Microcirculatory dysfunction plays a crucial role in the pathophysiology of HF, contributing to impaired perfusion, endothelial dysfunction, and progressive myocardial damage. Different HF phenotypes exhibit distinct microvascular alterations, necessitating phenotype-specific therapeutic approaches. While guideline-directed medical therapy (GDMT) improves cardiac function, its direct impact on microcirculation remains an evolving field of research. Emerging biomarkers, personalized treatment strategies, and novel vascular-targeted interventions hold promise for optimizing HF management.

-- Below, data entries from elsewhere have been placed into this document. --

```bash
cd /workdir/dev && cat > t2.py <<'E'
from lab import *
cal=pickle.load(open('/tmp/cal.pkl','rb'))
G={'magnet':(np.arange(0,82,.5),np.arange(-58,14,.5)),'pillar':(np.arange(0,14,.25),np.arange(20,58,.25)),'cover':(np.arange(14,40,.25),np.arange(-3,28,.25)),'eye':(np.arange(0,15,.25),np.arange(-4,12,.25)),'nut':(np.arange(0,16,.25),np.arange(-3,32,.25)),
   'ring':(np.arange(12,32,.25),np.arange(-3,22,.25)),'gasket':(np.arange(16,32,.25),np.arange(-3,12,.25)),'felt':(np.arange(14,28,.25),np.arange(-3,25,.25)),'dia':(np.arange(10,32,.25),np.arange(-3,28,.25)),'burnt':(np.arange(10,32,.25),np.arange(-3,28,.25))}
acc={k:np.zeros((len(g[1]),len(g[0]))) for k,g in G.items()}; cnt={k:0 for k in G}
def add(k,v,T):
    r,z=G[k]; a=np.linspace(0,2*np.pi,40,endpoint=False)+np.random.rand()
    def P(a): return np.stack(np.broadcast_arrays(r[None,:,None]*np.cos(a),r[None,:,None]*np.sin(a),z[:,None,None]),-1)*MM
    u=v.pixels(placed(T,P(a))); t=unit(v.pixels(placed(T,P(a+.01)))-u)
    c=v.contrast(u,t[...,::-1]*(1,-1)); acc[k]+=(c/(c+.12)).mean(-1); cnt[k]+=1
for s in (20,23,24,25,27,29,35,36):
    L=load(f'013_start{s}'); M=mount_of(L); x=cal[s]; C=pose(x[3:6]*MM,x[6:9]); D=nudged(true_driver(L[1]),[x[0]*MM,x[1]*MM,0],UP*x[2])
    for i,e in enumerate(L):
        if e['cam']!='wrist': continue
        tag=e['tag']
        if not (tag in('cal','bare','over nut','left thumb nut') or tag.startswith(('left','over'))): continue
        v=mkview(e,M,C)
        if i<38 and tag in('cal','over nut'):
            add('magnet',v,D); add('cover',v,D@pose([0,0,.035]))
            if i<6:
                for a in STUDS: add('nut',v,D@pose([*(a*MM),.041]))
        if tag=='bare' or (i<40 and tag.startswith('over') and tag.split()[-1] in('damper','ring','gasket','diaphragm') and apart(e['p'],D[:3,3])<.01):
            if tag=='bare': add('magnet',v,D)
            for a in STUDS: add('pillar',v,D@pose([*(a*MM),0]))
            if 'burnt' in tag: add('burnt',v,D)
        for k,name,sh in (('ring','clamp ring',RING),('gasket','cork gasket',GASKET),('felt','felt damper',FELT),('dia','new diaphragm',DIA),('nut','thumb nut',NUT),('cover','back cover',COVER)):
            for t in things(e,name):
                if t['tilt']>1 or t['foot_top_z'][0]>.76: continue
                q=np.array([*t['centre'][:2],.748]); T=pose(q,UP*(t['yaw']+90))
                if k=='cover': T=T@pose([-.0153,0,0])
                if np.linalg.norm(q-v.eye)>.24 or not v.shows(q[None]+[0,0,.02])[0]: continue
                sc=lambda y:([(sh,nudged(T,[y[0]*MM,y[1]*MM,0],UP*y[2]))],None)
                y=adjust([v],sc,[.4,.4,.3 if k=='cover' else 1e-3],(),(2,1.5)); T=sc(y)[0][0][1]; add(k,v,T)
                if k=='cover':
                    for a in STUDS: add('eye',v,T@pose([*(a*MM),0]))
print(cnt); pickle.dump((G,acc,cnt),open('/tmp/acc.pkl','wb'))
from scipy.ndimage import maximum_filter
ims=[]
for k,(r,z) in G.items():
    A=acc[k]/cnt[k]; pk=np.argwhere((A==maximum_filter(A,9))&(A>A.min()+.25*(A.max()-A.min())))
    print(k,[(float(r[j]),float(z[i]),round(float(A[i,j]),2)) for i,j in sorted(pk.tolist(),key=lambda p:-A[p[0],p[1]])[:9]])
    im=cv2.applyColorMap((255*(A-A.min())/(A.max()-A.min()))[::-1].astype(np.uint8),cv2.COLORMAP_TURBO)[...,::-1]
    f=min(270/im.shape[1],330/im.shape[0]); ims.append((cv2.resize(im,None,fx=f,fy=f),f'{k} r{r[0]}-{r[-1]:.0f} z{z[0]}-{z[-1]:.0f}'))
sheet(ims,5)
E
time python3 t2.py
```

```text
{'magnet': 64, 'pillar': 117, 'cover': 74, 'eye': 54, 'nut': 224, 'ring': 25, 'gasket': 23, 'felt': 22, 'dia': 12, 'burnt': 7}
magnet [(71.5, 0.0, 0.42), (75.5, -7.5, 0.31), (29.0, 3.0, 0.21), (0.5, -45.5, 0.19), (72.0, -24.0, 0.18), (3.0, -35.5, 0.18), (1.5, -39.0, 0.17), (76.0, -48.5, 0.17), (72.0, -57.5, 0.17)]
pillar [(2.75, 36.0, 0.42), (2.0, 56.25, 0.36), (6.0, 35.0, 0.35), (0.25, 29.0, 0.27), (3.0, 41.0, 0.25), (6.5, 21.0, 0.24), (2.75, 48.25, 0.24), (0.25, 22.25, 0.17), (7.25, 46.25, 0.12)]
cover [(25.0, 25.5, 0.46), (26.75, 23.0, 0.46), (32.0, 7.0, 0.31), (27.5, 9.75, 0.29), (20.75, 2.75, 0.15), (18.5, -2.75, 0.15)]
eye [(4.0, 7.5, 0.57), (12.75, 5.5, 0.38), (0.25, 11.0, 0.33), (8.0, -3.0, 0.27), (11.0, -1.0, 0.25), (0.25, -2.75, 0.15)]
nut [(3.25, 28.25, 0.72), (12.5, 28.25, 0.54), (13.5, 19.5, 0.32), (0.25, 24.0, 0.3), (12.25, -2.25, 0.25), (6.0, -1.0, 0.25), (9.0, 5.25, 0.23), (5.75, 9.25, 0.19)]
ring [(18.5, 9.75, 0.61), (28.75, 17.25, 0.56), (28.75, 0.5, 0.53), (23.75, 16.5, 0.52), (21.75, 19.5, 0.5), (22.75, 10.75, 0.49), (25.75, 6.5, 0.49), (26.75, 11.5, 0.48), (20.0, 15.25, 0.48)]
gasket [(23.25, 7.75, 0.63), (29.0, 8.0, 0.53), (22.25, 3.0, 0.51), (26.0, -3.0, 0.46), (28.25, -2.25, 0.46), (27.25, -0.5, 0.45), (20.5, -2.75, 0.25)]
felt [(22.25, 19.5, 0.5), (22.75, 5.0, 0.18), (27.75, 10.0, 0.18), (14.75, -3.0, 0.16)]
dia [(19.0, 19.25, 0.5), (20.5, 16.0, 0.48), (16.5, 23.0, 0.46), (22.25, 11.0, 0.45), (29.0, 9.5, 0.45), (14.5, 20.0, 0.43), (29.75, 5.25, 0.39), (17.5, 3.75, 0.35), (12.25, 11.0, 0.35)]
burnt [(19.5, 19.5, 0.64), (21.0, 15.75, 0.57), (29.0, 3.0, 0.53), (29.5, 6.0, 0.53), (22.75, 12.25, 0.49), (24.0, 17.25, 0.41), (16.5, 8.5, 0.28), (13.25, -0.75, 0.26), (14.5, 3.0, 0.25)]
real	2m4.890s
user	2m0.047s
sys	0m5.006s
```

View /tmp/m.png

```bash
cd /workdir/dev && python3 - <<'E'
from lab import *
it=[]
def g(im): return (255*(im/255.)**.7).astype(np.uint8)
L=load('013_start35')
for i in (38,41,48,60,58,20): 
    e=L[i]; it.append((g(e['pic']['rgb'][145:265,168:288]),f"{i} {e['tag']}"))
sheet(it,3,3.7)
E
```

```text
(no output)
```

Integrating microcirculatory assessment into routine HF care can provide valuable insights into disease progression and treatment response. Biomarkers of endothelial function, advanced imaging techniques, and functional assessments of capillary perfusion may serve as crucial tools for risk stratification and therapy optimization. Understanding microvascular dynamics could enhance therapeutic decision-making, particularly in HFpEF and HFmrEF, where conventional treatment strategies remain less defined.
Given the pathophysiological heterogeneity of HF, a one-size-fits-all approach may not be sufficient. Future HF treatment paradigms should incorporate microvascular considerations, tailoring interventions based on endothelial function, inflammatory status, and capillary integrity. Addressing microcirculatory dysfunction may not only improve cardiac function but also enhance systemic perfusion and overall patient outcomes.
In conclusion, a deeper understanding of microvascular alterations in HF and their modulation by basic therapy can lead to more precise, effective, and patient-centered therapeutic strategies. Ongoing research efforts should focus on refining microcirculatory diagnostics, advancing targeted interventions, and integrating personalized medicine into HF management.